Tl;dr

My favorite research findings are ones that make me go “Why didn’t I think of that?” due to a paradoxical combination of simplicity and cleverness. The OpenAI paper “Efficient Training of Language Models to Fill in the Middle” (FIM) is the most recent thing I’ve read that makes me feel this way.

Language modeling 101

For the uninitiated, modern language model (pre)training has a very short number of steps involved:

  1. Download the internet.
  2. Choose a model architecture.
  3. Given an imperfect view of some tokens, predict a perfect view.

I’m being a bit facetious here because each step is complex, and also because this doesn’t discuss things like fine-tuning, inference, etc… But for pretraining, this is a reasonable approximation.

Some research focuses on step 1, e.g. how to construct the most useful training dataset, given the expected tradeoffs between quality and quantity. An enormous amount of research focuses on step 2, e.g. how to architect your model to improve its performance in any number of ways (memory efficiency, modeling distant relationships, etc). And some research focuses on step 3, e.g. how to set up your task. BART has a denoising approach (input text is corrupted), decoder-only transformers tend to do next token prediction (i.e., all tokens are visible except the last one), etc.

Efficient Training of Language Models to Fill in the Middle tackles step 3. It maintains the standard “next token” autoregressive task of most decoder-only transformers, but with the simple twist that some fraction of those tokens have their order modified.

FIM in a nutshell

For simplicity, we’ll also assume that we’re doing whitespace/punctuation tokenization.

Now consider the sentence “What I cannot create, I do not understand”. Under the typical autoregressive training setup, your input and target would look something like

Input: ["<bos>", "What", "I", "cannot", "create", ",", "I", "do", "not", "understand"]
Target: ["What", "I", "cannot", "create", ",", "I", "do", "not", "understand", "<eos>"]

Where <bos> and <eos> are special tokens representing the beginning and end of an input sequence. For FIM, the model maintains the same mechanics around training and optimization, but the data is transformed a bit: it’s chunked into a prefix, middle, and suffix, represented with corresponding special tokens:

Input: ["<pre>", "What", "I", "<suf>", "do", "not", "understand", "<mid>", "cannot", "create", ",", "I"]
Target: ["What", "I", "<suf>", "do", "not", "understand", "<mid>", "cannot", "create", ",", "I", "<eot>"]

This way, during inference time, you can prompt a model to fill in the middle very naturally by just providing context up to <mid>. And… that’s all folks.

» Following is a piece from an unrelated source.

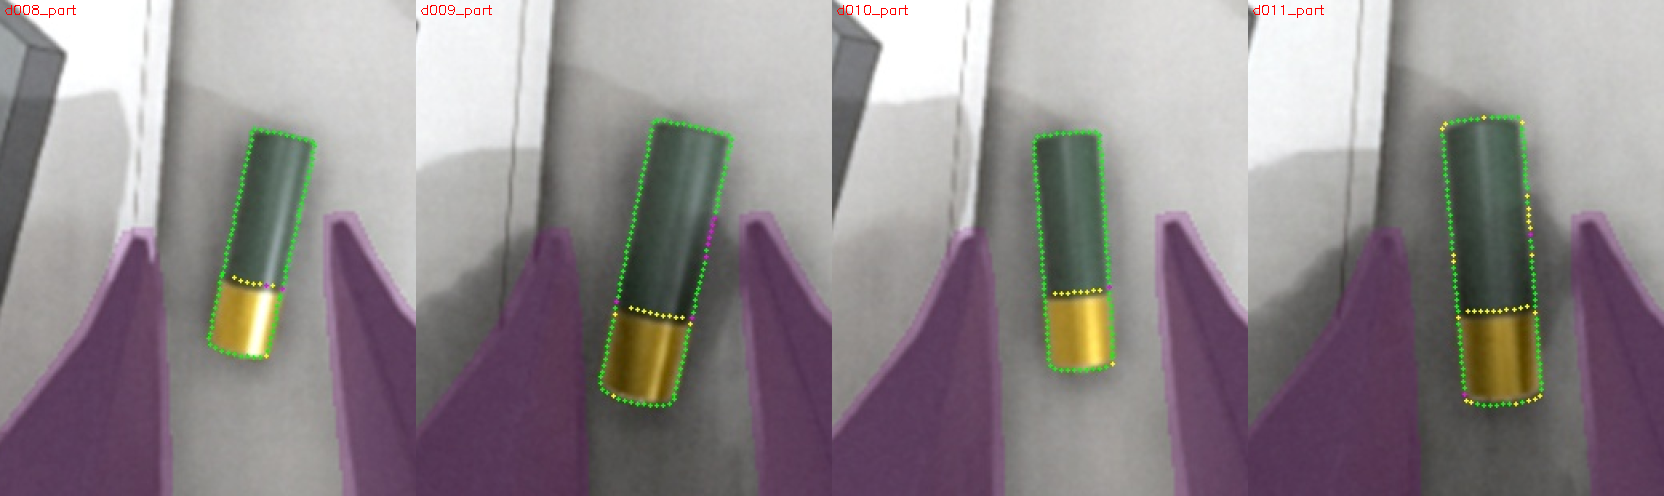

Well, not exactly. There are other details and context which, of course, you can find in the paper. But the crux of the paper really is that simple!

Putting my PM hat on

Chatbots are a natural extension to autoregressive models, and relatively convenient for the engineers implementing them. But not every product or task is most naturally represented as an extension of “predict the most probable next word”. Compared to an off-the-shelf autoregressively pretrained LM, filling in the middle seems like an more intuitive way to generate text for certain types of products, e.g.:1

  • A docstring, given a function definition and a function body.
  • A blog article’s content, given its title and a conclusion paragraph.
  • A road trip itinerary, given that it starts in California and ends in New York City.

Admittedly, there is a grab bag of overlapping techniques to address the problem of alignment. That is, there is ongoing research in turning something that predicts the most probable next token into something that is useful. These techniques may include standard supervised fine tuning, instruction tuning, RLHF2, or simply prompt engineering.3

But there is no reason these techniques wouldn’t work with a FIM pretrained model. To top it off, FIM also seems to grant these new middle-filling capabilities without harming overall model performance, making it just about the closest thing I’ve seen to a free lunch in a little while.

Notes

  1. To be fair, it seems that filling in the middle may be a fundamentally more challenging problem than left-to-right (i.e. typical) sampling, perhaps because generated text needs to flow naturally with both a prefix and suffix, as opposed to just a prefix. 

  2. RLHF comes with its own grab bag of challenges, such as detecting/preventing over optimization of the reward model, high VRAM of actor-critic policy gradient methods, and the overarching sample inefficiency of basically all RL techniques. 

  3. “Prompt engineering” always felt like kind of a bizarre phrase to me. “Engineering” ideally implies some sort of systematic understanding and predictability, but prompt engineering seems more like an art at best and voodoo magic at worst.